Feline Inflammatory Bowel Disease
Feline IBD symptoms and treatment
How to Diagnose Irritable Bowel Syndrom? Find Symptoms and Treatments
If your cat is vomiting repeatedly or has bouts of diarrhea, there is a good chance it is being caused by a feline inflammatory bowel disease (IBD). Feline IBD is a serious condition where the stomach lining is irritated and inflamed. It can be caused by something as simple as ingesting a foreign object (including grass or dirt), or it could indicate a more serious disease. It's important to consult your veterinarian if your pet is exhibiting these symptoms because it can quickly become fatal if too much fluid is lost, so you have to find out what the underlying causes are.
An Overview of Feline IBD
Any time the stomach is irritated it can become inflamed, making it impossible to hold down food or process it properly. When this happens it can cause cat constipation and other digestive troubles. If it becomes advanced, your constipated cat will look decidedly miserable and will soon become lethargic. The belly area may also be painful to the touch. Even when treated promptly by a qualified veterinarian, this is a chronic disease that needs to be controlled to provide the best quality of life for your pet.

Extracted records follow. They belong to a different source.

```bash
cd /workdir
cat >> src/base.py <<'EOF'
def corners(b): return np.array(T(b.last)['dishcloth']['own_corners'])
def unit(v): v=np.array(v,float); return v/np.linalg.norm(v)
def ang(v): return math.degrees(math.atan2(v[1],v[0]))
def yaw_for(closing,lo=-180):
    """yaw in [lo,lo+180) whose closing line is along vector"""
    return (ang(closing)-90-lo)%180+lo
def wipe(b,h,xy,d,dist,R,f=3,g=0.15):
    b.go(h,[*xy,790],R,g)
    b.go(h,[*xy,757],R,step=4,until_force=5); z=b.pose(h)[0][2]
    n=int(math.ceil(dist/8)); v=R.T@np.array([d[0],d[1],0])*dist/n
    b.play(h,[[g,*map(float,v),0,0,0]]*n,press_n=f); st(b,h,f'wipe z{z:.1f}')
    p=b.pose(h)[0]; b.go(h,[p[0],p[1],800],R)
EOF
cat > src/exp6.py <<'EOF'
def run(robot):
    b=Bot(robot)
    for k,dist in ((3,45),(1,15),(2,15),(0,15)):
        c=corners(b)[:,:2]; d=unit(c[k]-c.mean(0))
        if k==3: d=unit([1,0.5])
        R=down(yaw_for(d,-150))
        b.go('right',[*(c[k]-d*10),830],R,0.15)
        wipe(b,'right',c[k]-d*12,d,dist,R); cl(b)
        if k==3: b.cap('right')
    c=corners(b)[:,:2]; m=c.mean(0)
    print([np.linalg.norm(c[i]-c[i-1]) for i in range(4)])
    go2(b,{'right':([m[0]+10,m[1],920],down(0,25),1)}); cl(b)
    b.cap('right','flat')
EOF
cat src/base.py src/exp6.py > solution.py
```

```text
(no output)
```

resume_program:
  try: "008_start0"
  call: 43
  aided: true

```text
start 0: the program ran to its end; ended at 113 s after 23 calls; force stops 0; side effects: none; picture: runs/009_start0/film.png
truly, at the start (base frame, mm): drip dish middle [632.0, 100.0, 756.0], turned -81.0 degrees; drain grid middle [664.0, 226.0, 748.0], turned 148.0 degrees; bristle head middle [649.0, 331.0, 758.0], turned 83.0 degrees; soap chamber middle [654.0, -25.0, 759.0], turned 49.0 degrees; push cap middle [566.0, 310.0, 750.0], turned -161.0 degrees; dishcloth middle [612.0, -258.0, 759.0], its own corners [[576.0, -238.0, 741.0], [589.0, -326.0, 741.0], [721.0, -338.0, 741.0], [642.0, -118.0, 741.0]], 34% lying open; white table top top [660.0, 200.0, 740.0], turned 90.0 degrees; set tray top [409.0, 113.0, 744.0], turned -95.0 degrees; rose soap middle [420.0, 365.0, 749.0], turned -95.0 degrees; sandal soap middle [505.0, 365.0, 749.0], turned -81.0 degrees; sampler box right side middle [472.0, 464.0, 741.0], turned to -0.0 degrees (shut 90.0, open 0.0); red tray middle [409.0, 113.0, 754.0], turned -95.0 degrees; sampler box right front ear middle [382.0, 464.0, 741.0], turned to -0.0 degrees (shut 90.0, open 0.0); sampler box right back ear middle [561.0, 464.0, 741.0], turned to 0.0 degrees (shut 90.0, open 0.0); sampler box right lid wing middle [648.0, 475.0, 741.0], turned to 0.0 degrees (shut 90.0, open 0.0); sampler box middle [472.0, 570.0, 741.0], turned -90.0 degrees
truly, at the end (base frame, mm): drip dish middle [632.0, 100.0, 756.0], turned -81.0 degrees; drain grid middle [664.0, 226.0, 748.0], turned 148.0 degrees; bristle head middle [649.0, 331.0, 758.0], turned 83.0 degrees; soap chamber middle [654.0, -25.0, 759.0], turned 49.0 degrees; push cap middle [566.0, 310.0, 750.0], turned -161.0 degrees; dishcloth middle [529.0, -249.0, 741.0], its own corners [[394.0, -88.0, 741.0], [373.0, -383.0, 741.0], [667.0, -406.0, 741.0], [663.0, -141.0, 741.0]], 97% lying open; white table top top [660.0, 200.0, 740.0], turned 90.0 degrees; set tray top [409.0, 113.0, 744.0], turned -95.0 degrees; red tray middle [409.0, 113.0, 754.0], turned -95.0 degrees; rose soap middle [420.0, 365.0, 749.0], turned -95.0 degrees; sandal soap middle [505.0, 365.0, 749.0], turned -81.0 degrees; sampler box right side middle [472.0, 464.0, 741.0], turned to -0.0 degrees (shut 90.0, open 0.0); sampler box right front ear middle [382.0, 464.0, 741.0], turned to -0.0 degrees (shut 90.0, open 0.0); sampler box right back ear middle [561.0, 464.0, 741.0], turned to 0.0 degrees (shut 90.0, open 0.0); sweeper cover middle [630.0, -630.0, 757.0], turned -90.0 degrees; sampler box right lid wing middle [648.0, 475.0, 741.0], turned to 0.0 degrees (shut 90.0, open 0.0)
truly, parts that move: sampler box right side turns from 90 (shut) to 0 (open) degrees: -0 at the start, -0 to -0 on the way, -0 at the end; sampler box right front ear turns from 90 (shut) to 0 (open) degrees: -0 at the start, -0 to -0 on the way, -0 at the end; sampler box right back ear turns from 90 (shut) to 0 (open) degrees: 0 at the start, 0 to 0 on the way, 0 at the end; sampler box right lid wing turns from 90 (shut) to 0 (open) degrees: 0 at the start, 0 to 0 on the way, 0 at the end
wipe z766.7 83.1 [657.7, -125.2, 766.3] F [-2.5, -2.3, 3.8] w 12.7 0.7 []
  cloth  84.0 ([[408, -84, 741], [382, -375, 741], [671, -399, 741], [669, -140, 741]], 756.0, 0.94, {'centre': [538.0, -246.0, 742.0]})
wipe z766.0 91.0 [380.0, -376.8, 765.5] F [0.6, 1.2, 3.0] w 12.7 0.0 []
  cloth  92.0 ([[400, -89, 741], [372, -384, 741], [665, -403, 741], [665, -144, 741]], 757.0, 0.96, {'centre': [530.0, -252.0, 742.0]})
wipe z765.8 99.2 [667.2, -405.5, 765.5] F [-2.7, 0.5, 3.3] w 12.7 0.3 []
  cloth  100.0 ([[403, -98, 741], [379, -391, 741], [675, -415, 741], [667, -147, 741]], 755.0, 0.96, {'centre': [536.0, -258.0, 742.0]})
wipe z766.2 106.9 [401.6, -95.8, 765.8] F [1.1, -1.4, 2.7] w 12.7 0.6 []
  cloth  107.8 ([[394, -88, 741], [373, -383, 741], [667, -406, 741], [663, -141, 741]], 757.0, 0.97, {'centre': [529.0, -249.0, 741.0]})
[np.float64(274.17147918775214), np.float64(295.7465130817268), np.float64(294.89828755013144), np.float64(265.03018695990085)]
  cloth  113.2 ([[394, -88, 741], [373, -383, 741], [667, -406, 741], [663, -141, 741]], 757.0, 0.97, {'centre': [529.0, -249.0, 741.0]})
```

Signs and Treatment of Feline IBD
Inflammatory bowel disease in cats is usually treatable with proper diet and occasionally antibiotics to help control the irritation of the stomach lining. IBD is not curable. You will have to remain on top of it for the life of your cat. With proper diet and medication, your cat can life a long and happy life.
Vomiting, diarrhea and constipation in cats should always be considered primary signs of IBD. The best way to prevent IBD is to ensure a high quality diet with nutritious cat food and protect them from the possibility of eating bits and pieces of easily chewed or broken toys, household furniture or other products. You should also keep them indoors so they cannot get to grass, dirt or other items they might accidentally eat. This can be sometimes prove difficult, as cats always seem to get into things they shouldn't.
Left untreated, feline inflammatory bowel disease can be fatal. The disease itself is not deadly but the dehydration is fatal and acid irritation from the stomach juices can burn the esophagus from repeated vomiting. If your cat is vomiting or has diarrhea for a long period of time, be sure to provide an electrolyte drink to keep them balanced and ask your veterinarian about IV hydration if they are having a hard time drinking or keeping fluids down.
Prompt attention to the problem will ensure the best outlook for a normal recovery. Keep track of your cat's diet and be sure to give it its medicine.